7.1. Introdução

A figura da responsabilidade tributária está diretamente relacionada com a sujeição passiva, ou seja, a figura do contribuinte e do responsável tributário.

Art. 128. Sem prejuízo do disposto neste capítulo, a lei pode atribuir de modo expresso a responsabilidade pelo crédito tributário a terceira pessoa, vinculada ao fato gerador da respectiva obrigação, excluindo a responsabilidade do contribuinte ou atribuindo-a a este em caráter supletivo do cumprimento total ou parcial da referida obrigação.

Desta forma, precisamos entender que quando falamos em responsabilidade tributária, há a necessidade de expressa previsão legal (uma vez que o responsável tributário é sempre definido por lei).

 

7.2. Responsabilidade por transferência (derivada)

A responsabilidade por transferência pode ser dividida em 03 subconjuntos: por sucessão, por solidariedade e de terceiros.

 

7.2.1. Responsabilidade por sucessão

Ela está prevista nos artigos 129 a 133 do CTN e diz respeito à responsabilidade adquirida quando há o falecimento de alguém, quando há a fusão, transformação, incorporação ou extinção de pessoas jurídicas.

De acordo com o artigo 131 são pessoalmente responsáveis o adquirente ou remitente, pelos tributos relativos aos bens adquiridos ou remidos; o sucessor a qualquer título e o cônjuge meeiro, pelos tributos devidos pelo de cujus até a data da partilha ou adjudicação, limitada esta responsabilidade ao montante do quinhão do legado ou da meação e o espólio, pelos tributos devidos pelo de cujus até a data da abertura da sucessão.

Vejam que estas situações estão diretamente relacionadas com o falecimento de alguém que possui bens para serem transmitidos por herança.

Seguindo, o artigo 132 do CTN define que a pessoa jurídica de direito privado que resultar de fusão, transformação ou incorporação de outra ou em outra é responsável pelos tributos devidos até à data do ato pelas pessoas jurídicas de direito privado fusionadas, transformadas ou incorporadas.

Ou seja, caso a empresa Alfa adquirir a companhia Beta por meio de, por exemplo, fusão, em 15/10/X1 será ela, a empresa Alfa, responsável tributária por todos os tributos devidos e que estejam pendentes de pagamento pela companhia Beta.

O STJ também se manifestou sobre o tema por meio da Súmula nº 554:

Súmula n. 554 STJ: “Na hipótese de sucessão empresarial, a responsabilidade da sucessora abrange não apenas os tributos devidos pela sucedida, mas também as multas moratórias ou punitivas referentes a fatos geradores ocorridos até a data da sucessão.”
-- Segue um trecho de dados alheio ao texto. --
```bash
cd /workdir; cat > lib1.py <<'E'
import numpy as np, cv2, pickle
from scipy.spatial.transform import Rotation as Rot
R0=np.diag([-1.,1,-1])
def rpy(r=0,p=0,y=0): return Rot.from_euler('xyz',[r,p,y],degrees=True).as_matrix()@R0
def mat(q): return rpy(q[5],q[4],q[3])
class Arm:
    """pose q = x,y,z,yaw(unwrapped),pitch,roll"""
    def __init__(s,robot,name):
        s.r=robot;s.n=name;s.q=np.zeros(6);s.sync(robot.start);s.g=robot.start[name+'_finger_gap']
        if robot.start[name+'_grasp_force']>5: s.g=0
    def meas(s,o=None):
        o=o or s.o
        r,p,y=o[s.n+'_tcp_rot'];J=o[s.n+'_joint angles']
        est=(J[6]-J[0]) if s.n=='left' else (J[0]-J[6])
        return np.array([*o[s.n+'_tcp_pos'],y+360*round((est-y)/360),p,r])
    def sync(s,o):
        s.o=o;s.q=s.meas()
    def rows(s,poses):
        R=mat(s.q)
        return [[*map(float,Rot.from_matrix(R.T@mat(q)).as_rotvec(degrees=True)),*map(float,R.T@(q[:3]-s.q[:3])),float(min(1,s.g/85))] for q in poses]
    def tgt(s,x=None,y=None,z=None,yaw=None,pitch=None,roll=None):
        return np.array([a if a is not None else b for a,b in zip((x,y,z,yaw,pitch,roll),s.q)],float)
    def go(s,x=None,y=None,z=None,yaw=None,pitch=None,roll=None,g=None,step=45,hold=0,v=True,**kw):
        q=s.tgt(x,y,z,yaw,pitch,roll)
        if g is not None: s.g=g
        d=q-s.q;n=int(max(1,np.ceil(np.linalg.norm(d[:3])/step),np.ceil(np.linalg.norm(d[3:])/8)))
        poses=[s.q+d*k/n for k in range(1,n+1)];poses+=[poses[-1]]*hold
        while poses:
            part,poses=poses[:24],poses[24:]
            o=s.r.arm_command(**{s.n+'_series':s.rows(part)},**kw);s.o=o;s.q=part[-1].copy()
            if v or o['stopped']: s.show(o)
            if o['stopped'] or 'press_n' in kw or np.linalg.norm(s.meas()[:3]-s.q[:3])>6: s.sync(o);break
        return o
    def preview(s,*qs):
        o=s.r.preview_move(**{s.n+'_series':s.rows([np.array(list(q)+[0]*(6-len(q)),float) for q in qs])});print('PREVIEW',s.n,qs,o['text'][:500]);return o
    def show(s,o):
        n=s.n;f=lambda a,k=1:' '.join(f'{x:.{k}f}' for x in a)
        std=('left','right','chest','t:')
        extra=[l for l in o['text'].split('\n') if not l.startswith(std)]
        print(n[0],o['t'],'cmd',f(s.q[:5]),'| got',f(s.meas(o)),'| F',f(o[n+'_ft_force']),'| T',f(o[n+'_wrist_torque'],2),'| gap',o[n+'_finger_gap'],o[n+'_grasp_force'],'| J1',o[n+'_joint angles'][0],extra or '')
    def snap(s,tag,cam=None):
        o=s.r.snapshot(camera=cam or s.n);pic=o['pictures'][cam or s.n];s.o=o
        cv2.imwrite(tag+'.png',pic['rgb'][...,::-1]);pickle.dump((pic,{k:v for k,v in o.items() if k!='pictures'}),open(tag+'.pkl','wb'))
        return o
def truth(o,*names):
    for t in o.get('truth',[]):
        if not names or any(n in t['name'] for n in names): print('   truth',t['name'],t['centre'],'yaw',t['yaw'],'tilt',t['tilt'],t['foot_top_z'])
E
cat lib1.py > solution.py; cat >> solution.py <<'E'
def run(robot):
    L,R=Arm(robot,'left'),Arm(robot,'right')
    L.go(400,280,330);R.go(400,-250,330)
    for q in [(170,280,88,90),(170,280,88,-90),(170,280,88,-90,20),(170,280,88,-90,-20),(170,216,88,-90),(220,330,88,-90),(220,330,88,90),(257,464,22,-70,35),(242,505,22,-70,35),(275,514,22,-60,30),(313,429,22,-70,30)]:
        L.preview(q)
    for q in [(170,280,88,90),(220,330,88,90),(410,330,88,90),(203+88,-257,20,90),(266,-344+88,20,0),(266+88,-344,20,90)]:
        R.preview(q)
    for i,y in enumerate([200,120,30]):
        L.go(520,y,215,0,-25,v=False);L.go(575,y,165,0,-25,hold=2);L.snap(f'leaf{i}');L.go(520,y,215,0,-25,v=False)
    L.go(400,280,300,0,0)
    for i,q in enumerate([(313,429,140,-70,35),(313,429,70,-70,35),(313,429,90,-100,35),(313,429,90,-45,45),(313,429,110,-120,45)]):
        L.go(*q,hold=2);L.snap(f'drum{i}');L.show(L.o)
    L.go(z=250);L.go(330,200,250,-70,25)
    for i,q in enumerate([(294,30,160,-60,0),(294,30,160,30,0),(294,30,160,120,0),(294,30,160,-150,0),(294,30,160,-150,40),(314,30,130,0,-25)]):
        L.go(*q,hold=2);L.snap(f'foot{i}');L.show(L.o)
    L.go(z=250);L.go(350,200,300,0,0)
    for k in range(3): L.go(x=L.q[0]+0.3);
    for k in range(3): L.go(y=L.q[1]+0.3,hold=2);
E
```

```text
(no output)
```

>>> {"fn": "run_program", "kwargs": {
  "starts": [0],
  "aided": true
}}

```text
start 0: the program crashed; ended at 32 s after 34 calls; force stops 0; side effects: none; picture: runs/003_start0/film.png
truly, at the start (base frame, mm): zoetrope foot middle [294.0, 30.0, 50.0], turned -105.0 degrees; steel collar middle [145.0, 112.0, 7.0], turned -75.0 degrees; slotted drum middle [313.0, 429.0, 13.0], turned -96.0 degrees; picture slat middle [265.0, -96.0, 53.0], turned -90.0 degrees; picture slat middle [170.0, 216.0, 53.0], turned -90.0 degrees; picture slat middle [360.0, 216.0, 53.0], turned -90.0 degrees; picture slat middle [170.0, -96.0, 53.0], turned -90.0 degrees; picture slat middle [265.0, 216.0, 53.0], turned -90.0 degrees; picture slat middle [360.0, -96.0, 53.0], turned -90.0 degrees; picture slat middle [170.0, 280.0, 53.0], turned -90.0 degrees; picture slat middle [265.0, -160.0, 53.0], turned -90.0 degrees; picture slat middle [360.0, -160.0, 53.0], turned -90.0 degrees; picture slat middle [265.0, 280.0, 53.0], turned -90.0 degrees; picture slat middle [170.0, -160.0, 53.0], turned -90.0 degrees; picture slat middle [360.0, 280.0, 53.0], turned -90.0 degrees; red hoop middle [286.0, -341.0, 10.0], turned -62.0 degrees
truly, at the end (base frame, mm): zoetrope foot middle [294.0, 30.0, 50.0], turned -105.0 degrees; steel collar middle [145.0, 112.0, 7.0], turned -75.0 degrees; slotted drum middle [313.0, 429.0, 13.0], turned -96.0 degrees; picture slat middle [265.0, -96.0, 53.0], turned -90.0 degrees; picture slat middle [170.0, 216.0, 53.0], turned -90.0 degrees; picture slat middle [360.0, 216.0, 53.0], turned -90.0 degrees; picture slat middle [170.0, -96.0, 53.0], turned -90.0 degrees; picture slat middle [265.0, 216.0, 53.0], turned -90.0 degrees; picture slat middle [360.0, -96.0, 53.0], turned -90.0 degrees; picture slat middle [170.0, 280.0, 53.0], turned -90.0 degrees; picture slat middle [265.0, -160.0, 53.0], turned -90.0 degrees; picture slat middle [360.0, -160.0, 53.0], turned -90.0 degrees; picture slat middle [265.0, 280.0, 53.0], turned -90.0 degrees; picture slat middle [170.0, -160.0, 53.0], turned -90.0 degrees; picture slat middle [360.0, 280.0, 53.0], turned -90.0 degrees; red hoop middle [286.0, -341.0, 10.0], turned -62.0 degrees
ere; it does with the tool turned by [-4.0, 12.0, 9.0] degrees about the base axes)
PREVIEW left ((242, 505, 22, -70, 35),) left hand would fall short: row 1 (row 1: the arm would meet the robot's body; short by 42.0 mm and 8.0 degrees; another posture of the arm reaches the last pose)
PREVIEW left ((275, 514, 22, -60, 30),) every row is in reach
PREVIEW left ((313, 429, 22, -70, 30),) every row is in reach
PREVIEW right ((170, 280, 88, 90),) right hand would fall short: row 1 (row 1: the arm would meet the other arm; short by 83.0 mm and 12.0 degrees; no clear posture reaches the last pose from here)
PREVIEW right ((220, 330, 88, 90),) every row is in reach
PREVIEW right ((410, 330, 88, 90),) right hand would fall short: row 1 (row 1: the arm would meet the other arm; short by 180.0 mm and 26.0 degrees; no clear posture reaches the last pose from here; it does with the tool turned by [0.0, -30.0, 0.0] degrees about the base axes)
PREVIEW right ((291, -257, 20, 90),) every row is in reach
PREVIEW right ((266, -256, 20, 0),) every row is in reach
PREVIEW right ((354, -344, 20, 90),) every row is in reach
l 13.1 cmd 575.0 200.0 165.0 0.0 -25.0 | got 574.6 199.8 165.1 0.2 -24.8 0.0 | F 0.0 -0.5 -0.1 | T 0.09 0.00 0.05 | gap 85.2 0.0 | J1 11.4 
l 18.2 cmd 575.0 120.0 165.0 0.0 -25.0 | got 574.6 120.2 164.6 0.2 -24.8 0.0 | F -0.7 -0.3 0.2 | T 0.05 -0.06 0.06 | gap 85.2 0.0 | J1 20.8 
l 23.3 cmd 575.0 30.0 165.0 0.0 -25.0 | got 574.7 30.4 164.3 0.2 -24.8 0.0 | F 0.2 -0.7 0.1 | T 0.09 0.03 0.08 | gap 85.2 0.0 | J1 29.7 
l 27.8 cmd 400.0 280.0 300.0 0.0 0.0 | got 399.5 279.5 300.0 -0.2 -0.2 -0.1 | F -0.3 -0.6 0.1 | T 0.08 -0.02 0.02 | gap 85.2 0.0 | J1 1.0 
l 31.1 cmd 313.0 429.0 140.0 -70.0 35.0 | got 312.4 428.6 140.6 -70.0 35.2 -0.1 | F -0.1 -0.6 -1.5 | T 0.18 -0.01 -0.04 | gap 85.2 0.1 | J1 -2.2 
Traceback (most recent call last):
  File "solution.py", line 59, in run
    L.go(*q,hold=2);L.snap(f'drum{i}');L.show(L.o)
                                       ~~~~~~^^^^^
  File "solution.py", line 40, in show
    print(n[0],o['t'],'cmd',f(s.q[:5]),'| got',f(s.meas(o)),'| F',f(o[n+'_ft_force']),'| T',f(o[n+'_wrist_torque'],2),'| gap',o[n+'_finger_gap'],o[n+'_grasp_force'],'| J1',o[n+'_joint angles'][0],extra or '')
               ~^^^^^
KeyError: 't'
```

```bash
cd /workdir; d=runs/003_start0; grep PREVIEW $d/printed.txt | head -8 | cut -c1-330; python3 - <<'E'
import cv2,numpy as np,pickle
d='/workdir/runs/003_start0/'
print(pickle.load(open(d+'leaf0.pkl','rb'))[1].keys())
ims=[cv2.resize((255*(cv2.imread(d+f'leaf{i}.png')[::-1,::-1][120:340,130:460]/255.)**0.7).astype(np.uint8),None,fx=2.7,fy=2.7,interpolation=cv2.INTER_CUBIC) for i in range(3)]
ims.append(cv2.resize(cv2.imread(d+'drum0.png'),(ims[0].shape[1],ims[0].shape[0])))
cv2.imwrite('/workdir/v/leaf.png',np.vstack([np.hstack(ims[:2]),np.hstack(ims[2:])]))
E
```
Vamos resolver mais algumas questões e ver como isso é exigido em provas da OAB?

Como cai na prova?

1 - (FGV – OAB – XXXIII Exame / 2021) Panificadora Pães Fofos Ltda., tendo como sócio-administrador José, alienou seu fundo de comércio à Panificadora Flor de Lisboa Ltda., deixando de atuar comercialmente. Contudo, 9 meses após a alienação do fundo de comércio, a Panificadora Pães Fofos Ltda. alugou um novo ponto comercial e retornou às atividades de panificação.

Diante desse cenário, assinale a afirmativa correta.

A) A Panificadora Flor de Lisboa Ltda. responde, integralmente, pelos tributos relativos ao fundo adquirido, devidos até à data do ato de aquisição.

B) Ambas as panificadoras respondem, solidariamente, pelos tributos relativos ao fundo adquirido, devidos até à data do ato de aquisição.

C) A Panificadora Pães Fofos Ltda. responde, subsidiariamente, pelos tributos relativos ao fundo adquirido, devidos até à data do ato de aquisição.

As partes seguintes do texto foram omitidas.